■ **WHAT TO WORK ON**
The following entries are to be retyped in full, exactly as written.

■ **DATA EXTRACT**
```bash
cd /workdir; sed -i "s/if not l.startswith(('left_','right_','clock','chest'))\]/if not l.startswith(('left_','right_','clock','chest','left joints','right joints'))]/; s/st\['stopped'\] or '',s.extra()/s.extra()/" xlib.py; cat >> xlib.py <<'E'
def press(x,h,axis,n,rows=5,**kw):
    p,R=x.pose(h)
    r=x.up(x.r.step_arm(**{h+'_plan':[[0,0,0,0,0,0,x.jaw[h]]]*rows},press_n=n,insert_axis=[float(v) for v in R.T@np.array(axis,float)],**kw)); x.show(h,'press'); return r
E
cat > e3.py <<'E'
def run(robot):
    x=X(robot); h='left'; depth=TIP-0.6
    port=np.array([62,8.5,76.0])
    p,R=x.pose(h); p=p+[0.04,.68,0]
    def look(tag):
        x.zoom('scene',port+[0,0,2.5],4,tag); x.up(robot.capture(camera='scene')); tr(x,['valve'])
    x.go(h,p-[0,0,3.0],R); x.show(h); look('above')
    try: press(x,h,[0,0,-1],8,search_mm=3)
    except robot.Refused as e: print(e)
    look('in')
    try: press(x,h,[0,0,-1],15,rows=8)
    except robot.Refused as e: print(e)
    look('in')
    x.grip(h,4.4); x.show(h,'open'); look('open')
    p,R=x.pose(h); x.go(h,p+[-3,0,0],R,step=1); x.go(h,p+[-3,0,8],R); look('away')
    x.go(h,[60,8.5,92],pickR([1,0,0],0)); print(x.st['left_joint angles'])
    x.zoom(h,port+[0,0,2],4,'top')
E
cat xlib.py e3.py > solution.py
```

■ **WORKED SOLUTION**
```bash
cd /workdir; sed -i "s/if not l.startswith(('left_','right_','clock','chest'))\]/if not l.startswith(('left_','right_','clock','chest','left joints','right joints'))]/; s/st\['stopped'\] or '',s.extra()/s.extra()/" xlib.py; cat >> xlib.py <<'E'
def press(x,h,axis,n,rows=5,**kw):
    p,R=x.pose(h)
    r=x.up(x.r.step_arm(**{h+'_plan':[[0,0,0,0,0,0,x.jaw[h]]]*rows},press_n=n,insert_axis=[float(v) for v in R.T@np.array(axis,float)],**kw)); x.show(h,'press'); return r
E
cat > e3.py <<'E'
def run(robot):
    x=X(robot); h='left'; depth=TIP-0.6
    port=np.array([62,8.5,76.0])
    p,R=x.pose(h); p=p+[0.04,.68,0]
    def look(tag):
        x.zoom('scene',port+[0,0,2.5],4,tag); x.up(robot.capture(camera='scene')); tr(x,['valve'])
    x.go(h,p-[0,0,3.0],R); x.show(h); look('above')
    try: press(x,h,[0,0,-1],8,search_mm=3)
    except robot.Refused as e: print(e)
    look('in')
    try: press(x,h,[0,0,-1],15,rows=8)
    except robot.Refused as e: print(e)
    look('in')
    x.grip(h,4.4); x.show(h,'open'); look('open')
    p,R=x.pose(h); x.go(h,p+[-3,0,0],R,step=1); x.go(h,p+[-3,0,8],R); look('away')
    x.go(h,[60,8.5,92],pickR([1,0,0],0)); print(x.st['left_joint angles'])
    x.zoom(h,port+[0,0,2],4,'top')
E
cat xlib.py e3.py > solution.py
```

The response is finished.